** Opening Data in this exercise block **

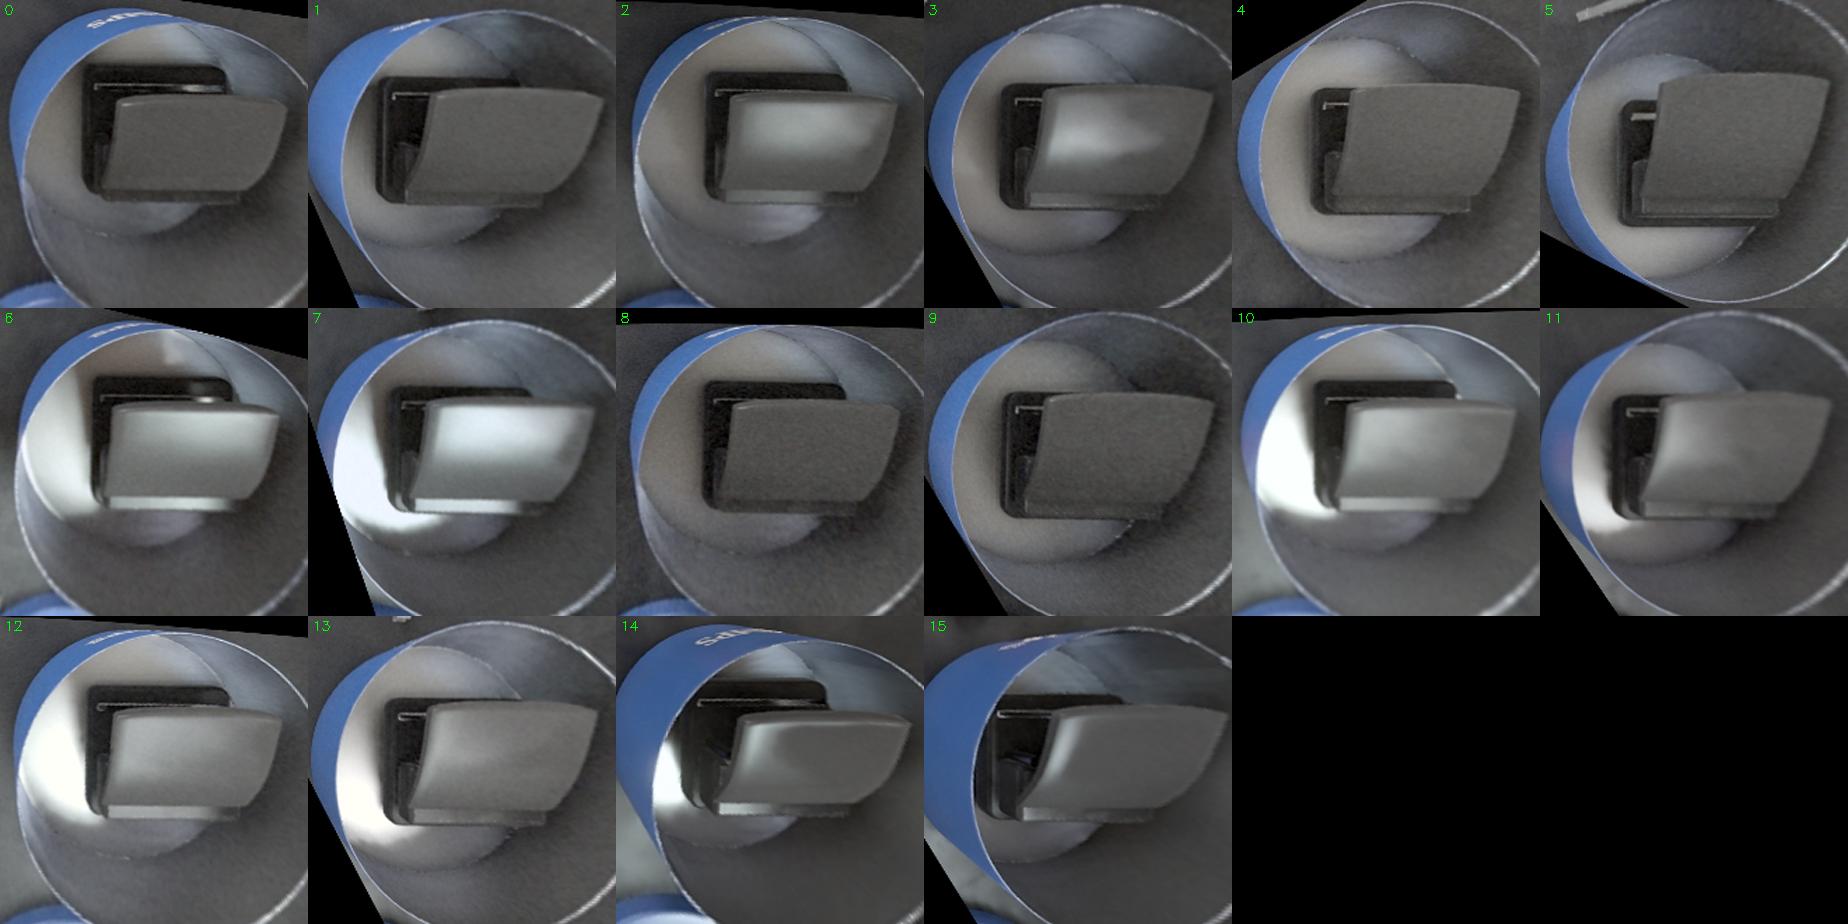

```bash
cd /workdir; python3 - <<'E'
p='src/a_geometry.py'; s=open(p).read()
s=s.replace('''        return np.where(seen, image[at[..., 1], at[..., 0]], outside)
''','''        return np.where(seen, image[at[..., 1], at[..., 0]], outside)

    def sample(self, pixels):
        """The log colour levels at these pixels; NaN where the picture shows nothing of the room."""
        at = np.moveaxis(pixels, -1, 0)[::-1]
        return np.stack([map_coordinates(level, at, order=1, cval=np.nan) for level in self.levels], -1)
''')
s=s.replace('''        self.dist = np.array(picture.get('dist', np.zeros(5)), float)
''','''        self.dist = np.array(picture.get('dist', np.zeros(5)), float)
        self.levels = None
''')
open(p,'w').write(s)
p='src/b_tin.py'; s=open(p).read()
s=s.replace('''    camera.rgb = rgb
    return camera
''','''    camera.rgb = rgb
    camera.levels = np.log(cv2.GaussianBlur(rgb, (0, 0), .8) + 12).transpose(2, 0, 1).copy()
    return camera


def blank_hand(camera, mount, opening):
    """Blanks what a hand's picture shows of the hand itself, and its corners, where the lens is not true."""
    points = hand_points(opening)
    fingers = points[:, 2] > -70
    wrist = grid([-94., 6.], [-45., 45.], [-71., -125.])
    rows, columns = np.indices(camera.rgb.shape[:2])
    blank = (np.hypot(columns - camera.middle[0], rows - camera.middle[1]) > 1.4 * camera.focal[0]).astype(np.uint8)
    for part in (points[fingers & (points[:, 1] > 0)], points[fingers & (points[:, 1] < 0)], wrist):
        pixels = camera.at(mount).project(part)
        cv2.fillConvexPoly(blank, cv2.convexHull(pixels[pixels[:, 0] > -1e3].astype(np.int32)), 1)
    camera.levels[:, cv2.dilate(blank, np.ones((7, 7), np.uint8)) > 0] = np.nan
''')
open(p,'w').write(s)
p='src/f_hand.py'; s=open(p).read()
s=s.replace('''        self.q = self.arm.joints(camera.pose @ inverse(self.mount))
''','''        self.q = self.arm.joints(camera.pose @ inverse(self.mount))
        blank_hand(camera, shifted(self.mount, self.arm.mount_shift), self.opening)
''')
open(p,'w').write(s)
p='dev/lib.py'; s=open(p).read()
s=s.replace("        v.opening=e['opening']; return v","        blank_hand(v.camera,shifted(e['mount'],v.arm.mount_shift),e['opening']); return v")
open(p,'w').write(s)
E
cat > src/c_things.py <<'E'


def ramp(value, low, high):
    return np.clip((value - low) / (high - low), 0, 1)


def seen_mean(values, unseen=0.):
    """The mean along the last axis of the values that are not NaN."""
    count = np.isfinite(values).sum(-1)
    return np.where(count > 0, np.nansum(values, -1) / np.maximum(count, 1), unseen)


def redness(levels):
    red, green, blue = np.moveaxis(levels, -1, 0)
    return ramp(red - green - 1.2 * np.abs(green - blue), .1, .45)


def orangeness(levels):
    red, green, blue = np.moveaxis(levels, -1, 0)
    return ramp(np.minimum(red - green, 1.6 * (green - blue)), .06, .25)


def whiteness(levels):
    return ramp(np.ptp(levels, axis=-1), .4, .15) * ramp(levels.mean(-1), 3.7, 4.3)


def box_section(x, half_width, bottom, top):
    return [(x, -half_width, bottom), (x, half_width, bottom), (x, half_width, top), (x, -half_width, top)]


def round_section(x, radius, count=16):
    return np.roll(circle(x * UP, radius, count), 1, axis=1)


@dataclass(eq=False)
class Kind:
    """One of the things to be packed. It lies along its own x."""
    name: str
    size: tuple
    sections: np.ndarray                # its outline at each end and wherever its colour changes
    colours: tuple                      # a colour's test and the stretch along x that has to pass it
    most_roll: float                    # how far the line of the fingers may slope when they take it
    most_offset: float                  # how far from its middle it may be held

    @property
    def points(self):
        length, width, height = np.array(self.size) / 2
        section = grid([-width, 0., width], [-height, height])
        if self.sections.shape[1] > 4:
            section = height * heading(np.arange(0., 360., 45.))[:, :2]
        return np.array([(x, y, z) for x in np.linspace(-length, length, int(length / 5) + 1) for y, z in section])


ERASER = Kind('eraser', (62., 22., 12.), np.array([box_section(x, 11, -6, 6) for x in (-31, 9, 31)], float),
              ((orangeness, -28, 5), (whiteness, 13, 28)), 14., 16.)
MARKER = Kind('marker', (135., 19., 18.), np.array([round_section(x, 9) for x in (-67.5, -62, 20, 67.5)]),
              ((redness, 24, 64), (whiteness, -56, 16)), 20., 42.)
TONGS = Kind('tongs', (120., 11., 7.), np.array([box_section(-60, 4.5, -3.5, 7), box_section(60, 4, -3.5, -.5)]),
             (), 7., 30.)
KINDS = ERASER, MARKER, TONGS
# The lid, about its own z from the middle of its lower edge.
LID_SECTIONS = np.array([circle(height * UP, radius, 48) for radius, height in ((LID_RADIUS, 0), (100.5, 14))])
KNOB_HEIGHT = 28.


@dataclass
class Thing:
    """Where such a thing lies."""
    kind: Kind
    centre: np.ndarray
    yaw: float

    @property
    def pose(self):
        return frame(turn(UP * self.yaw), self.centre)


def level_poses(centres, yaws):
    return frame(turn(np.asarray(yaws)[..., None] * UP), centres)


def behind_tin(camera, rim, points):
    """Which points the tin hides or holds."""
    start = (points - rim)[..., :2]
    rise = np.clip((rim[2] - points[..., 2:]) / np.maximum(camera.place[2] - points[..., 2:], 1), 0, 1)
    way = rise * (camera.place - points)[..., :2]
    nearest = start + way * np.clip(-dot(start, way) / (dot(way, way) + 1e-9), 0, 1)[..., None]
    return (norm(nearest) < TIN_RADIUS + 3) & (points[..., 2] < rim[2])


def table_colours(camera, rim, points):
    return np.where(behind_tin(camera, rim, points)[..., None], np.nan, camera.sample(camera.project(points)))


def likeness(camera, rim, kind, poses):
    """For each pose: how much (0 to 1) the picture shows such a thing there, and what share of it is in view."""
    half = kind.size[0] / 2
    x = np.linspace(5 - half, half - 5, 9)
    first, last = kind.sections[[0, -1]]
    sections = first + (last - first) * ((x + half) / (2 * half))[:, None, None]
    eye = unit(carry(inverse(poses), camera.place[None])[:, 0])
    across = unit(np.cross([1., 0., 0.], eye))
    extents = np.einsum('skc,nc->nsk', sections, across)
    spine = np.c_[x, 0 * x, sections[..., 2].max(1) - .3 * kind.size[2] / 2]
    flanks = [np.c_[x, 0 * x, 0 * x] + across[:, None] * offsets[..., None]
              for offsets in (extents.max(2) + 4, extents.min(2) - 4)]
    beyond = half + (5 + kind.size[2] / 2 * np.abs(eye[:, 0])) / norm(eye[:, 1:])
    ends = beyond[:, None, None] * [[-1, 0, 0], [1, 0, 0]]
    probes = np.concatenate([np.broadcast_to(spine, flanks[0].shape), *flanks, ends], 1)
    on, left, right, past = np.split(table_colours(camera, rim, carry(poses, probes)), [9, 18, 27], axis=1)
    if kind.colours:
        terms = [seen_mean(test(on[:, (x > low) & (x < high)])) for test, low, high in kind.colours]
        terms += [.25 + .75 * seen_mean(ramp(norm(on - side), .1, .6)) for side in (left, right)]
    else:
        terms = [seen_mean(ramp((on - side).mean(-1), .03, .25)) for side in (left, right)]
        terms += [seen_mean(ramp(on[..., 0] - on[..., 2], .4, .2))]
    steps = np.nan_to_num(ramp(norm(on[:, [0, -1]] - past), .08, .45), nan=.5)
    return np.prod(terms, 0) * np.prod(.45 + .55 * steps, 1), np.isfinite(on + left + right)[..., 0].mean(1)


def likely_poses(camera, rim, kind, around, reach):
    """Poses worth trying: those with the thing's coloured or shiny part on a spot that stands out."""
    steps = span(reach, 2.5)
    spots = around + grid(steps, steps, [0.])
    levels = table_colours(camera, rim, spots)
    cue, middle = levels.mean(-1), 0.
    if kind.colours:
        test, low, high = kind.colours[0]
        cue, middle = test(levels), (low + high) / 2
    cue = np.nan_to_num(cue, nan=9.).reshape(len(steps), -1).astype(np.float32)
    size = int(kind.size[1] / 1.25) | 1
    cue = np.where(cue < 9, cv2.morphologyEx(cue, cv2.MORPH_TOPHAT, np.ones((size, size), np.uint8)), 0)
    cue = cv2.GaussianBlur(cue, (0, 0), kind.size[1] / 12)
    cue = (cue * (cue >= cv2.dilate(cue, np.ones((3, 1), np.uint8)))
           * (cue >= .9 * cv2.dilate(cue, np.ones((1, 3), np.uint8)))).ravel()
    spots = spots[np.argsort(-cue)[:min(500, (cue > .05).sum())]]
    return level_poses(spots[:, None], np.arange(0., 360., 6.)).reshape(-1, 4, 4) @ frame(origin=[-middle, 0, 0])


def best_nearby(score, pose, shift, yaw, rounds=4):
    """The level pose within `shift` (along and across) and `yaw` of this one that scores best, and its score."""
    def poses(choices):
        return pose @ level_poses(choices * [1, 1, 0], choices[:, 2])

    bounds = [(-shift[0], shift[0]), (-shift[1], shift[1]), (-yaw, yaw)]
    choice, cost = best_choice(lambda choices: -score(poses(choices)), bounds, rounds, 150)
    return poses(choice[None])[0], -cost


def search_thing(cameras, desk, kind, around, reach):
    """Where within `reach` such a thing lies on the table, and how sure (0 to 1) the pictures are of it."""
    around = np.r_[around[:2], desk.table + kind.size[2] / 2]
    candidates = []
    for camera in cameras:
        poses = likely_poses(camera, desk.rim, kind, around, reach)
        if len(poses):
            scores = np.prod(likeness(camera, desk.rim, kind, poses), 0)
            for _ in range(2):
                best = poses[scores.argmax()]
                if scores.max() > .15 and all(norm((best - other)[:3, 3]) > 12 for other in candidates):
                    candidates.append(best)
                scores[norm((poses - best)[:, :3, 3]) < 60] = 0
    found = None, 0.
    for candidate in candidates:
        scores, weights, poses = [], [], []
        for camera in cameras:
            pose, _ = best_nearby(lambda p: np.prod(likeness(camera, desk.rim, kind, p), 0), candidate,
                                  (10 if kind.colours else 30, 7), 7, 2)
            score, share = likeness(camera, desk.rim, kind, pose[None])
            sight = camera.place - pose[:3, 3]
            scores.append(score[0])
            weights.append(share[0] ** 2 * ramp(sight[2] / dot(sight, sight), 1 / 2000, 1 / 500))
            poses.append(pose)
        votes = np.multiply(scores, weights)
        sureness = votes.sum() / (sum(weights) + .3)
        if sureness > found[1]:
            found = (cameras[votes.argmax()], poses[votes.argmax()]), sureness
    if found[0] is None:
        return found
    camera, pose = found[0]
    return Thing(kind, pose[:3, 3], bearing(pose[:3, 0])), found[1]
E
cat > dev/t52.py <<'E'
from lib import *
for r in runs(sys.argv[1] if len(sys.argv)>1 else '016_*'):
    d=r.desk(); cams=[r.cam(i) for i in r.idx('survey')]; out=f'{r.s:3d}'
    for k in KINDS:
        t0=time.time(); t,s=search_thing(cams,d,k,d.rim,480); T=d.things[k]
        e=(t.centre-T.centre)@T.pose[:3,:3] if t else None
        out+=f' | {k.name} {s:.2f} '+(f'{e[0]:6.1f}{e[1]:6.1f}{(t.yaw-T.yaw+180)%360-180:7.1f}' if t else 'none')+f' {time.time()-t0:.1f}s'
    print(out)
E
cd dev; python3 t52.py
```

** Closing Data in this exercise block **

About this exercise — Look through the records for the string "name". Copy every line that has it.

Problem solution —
    name: str
        out+=f' | {k.name} {s:.2f} '+(f'{e[0]:6.1f}{e[1]:6.1f}{(t.yaw-T.yaw+180)%360-180:7.1f}' if t else 'none')+f' {time.time()-t0:.1f}s'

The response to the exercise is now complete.